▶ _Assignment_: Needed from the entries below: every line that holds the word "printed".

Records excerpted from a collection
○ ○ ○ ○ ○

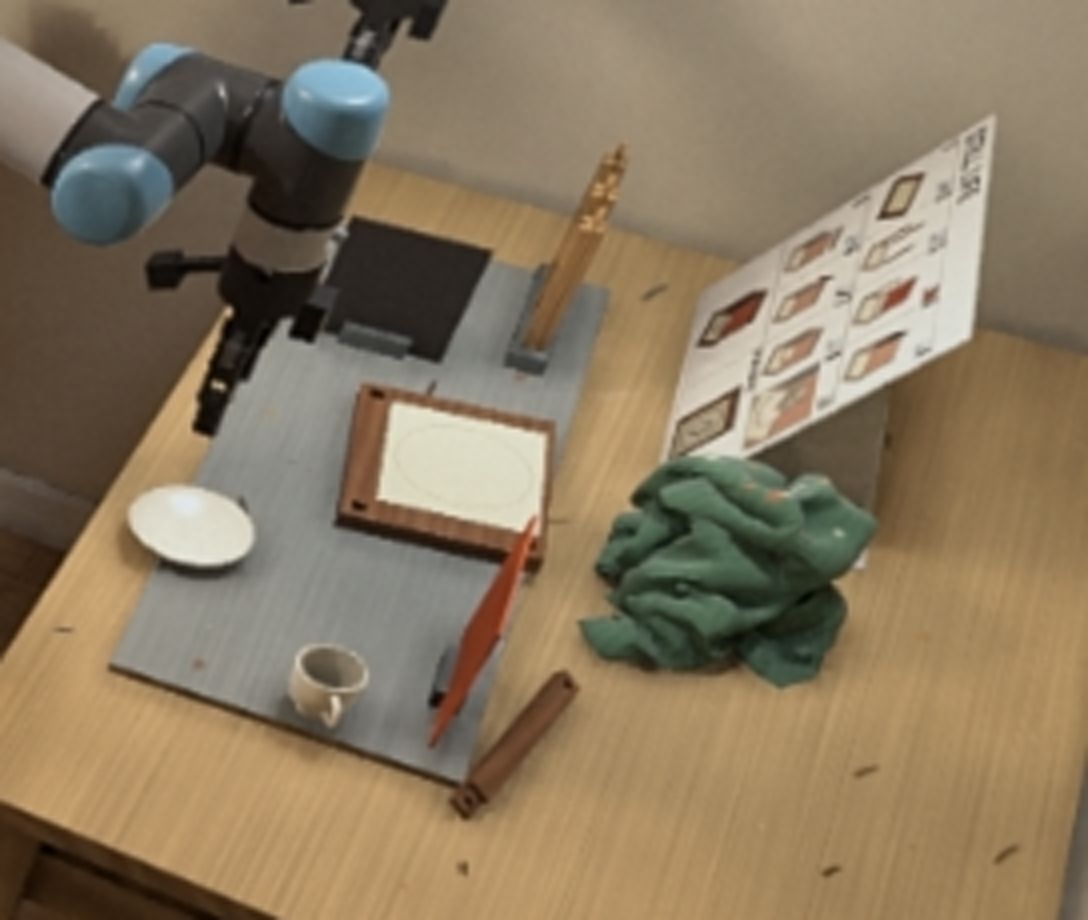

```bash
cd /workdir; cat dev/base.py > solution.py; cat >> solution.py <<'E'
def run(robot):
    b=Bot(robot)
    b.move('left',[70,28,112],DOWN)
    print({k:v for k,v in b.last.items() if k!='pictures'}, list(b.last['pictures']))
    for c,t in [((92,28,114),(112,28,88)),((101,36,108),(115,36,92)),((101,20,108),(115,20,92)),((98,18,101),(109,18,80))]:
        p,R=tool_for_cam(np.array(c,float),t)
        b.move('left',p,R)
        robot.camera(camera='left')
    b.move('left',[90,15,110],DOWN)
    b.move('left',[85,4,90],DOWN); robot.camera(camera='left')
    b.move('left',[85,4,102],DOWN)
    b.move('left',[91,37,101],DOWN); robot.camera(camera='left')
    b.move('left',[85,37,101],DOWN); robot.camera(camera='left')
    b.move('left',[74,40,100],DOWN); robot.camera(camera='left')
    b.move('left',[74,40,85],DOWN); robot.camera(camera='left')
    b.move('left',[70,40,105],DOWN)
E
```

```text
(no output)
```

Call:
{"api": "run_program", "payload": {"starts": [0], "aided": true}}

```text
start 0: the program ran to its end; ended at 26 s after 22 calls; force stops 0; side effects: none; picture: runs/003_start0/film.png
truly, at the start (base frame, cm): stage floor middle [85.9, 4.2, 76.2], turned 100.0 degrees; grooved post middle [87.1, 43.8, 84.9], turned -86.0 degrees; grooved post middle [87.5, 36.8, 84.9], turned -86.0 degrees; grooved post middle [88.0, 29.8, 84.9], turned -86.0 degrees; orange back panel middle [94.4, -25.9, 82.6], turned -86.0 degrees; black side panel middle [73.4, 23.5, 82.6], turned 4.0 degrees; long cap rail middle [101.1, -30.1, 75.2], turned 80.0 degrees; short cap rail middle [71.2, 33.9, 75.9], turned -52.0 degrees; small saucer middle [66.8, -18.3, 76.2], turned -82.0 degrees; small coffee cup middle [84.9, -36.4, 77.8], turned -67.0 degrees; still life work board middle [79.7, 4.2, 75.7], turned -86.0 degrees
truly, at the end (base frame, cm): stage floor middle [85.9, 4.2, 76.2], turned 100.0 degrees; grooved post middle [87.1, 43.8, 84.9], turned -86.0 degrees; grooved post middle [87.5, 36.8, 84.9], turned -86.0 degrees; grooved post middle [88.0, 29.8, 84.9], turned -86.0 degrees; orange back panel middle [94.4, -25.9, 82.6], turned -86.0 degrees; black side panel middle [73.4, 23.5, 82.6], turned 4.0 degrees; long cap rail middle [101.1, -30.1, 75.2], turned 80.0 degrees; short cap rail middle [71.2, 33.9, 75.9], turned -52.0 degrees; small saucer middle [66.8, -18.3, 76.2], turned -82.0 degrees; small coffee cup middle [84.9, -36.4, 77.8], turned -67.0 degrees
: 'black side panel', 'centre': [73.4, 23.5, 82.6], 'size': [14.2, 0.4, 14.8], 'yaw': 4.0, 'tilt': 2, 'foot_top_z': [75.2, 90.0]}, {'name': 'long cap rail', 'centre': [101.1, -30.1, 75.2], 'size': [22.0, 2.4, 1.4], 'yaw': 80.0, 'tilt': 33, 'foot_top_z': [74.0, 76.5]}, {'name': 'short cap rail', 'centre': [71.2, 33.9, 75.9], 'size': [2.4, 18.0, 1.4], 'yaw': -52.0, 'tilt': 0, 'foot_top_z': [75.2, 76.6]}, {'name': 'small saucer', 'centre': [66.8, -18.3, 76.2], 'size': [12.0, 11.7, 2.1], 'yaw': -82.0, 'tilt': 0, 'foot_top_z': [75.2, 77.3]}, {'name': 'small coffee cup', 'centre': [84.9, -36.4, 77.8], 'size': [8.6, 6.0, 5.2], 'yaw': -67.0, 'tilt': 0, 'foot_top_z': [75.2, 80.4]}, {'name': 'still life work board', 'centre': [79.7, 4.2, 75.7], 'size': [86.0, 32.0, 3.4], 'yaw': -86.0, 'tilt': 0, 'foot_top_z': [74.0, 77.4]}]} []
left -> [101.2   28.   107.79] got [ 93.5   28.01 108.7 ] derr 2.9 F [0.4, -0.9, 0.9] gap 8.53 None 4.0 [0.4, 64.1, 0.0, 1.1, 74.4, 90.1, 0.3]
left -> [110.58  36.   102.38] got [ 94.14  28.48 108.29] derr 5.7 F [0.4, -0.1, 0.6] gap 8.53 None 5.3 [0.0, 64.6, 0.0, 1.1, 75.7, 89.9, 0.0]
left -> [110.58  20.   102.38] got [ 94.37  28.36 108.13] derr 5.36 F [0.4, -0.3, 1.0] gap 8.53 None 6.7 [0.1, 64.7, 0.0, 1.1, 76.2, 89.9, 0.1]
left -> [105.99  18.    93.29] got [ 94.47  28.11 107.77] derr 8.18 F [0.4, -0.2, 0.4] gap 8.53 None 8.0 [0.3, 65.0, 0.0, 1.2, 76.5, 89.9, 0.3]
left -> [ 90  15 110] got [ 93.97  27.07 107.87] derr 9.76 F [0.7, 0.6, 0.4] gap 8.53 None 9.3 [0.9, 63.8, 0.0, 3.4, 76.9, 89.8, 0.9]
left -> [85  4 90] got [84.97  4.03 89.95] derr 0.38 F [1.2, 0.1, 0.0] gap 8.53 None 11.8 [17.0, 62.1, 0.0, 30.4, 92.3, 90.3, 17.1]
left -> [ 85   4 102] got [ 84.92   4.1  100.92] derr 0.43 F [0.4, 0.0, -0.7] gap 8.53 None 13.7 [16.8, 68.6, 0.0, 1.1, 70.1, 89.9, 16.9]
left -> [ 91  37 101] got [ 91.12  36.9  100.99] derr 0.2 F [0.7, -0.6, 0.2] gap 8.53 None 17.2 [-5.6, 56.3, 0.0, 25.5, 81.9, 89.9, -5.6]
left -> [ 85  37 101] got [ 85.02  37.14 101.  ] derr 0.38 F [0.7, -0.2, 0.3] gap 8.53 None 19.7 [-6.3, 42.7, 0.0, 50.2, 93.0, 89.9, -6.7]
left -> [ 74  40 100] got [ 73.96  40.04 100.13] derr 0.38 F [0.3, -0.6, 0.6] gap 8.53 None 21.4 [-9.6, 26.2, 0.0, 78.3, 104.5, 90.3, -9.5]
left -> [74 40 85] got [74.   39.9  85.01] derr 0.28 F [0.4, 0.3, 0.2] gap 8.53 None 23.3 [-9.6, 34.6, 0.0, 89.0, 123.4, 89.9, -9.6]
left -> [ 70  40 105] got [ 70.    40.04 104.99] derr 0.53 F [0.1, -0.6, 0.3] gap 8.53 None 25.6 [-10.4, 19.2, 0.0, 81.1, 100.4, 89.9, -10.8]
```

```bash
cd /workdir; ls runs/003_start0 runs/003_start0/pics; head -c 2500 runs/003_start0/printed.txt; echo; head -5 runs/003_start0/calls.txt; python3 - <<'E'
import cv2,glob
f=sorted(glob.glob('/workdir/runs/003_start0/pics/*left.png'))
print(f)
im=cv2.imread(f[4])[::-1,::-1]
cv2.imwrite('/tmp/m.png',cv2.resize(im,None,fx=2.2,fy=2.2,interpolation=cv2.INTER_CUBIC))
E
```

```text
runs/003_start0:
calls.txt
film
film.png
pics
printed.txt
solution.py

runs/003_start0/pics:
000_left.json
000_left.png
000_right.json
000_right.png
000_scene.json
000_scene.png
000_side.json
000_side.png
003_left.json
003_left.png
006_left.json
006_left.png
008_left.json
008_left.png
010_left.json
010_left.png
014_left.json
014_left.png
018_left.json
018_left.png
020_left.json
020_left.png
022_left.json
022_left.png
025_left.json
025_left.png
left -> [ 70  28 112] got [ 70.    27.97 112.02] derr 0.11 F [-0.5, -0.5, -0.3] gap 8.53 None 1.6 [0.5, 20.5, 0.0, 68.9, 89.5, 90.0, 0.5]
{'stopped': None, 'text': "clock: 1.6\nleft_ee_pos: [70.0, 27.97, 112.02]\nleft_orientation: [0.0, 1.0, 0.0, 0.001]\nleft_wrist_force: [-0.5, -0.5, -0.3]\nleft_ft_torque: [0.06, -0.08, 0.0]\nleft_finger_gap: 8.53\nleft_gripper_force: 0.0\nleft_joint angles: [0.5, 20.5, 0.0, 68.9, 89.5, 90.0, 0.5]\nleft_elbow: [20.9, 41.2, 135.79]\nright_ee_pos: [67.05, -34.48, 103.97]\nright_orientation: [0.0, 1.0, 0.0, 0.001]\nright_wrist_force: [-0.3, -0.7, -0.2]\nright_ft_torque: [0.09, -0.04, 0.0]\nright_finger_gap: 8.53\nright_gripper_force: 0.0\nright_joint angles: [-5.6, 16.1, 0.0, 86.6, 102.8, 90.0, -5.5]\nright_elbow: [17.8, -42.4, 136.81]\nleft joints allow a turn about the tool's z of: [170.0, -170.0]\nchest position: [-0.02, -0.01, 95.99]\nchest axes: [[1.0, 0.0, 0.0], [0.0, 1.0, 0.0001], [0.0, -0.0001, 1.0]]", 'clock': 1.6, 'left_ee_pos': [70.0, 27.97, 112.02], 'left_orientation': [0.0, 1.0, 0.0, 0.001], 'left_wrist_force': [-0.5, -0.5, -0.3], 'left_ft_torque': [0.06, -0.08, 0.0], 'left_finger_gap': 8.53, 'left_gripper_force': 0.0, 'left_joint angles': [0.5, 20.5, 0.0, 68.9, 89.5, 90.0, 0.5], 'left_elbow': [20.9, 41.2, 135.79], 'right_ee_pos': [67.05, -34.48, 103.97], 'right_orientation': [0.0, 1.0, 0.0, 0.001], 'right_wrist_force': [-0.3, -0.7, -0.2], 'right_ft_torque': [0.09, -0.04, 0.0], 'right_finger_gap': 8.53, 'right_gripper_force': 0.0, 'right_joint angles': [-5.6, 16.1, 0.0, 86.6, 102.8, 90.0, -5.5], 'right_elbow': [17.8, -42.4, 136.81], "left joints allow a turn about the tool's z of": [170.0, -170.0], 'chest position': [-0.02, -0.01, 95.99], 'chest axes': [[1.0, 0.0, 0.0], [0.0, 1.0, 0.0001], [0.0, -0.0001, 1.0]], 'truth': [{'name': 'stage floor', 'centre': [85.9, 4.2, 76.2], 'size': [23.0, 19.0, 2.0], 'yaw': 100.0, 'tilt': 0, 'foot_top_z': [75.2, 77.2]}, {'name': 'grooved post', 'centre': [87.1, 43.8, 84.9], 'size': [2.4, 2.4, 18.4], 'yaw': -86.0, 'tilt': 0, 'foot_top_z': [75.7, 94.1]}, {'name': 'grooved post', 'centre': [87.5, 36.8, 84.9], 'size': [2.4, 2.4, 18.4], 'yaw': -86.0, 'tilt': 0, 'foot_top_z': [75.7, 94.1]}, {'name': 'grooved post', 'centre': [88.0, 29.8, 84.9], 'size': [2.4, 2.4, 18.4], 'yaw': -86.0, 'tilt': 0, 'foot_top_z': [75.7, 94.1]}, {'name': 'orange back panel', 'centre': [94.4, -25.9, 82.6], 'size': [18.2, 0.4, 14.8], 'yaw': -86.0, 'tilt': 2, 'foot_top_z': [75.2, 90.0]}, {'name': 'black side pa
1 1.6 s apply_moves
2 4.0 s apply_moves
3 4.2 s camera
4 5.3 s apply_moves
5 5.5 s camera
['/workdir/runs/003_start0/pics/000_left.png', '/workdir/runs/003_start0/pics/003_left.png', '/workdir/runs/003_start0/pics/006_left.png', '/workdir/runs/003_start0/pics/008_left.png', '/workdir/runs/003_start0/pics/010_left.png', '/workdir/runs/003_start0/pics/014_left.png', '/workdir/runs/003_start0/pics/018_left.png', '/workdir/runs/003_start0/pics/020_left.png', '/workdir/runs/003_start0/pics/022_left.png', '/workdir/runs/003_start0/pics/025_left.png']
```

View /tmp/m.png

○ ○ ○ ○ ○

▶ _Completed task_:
cd /workdir; ls runs/003_start0 runs/003_start0/pics; head -c 2500 runs/003_start0/printed.txt; echo; head -5 runs/003_start0/calls.txt; python3 - <<'E'
printed.txt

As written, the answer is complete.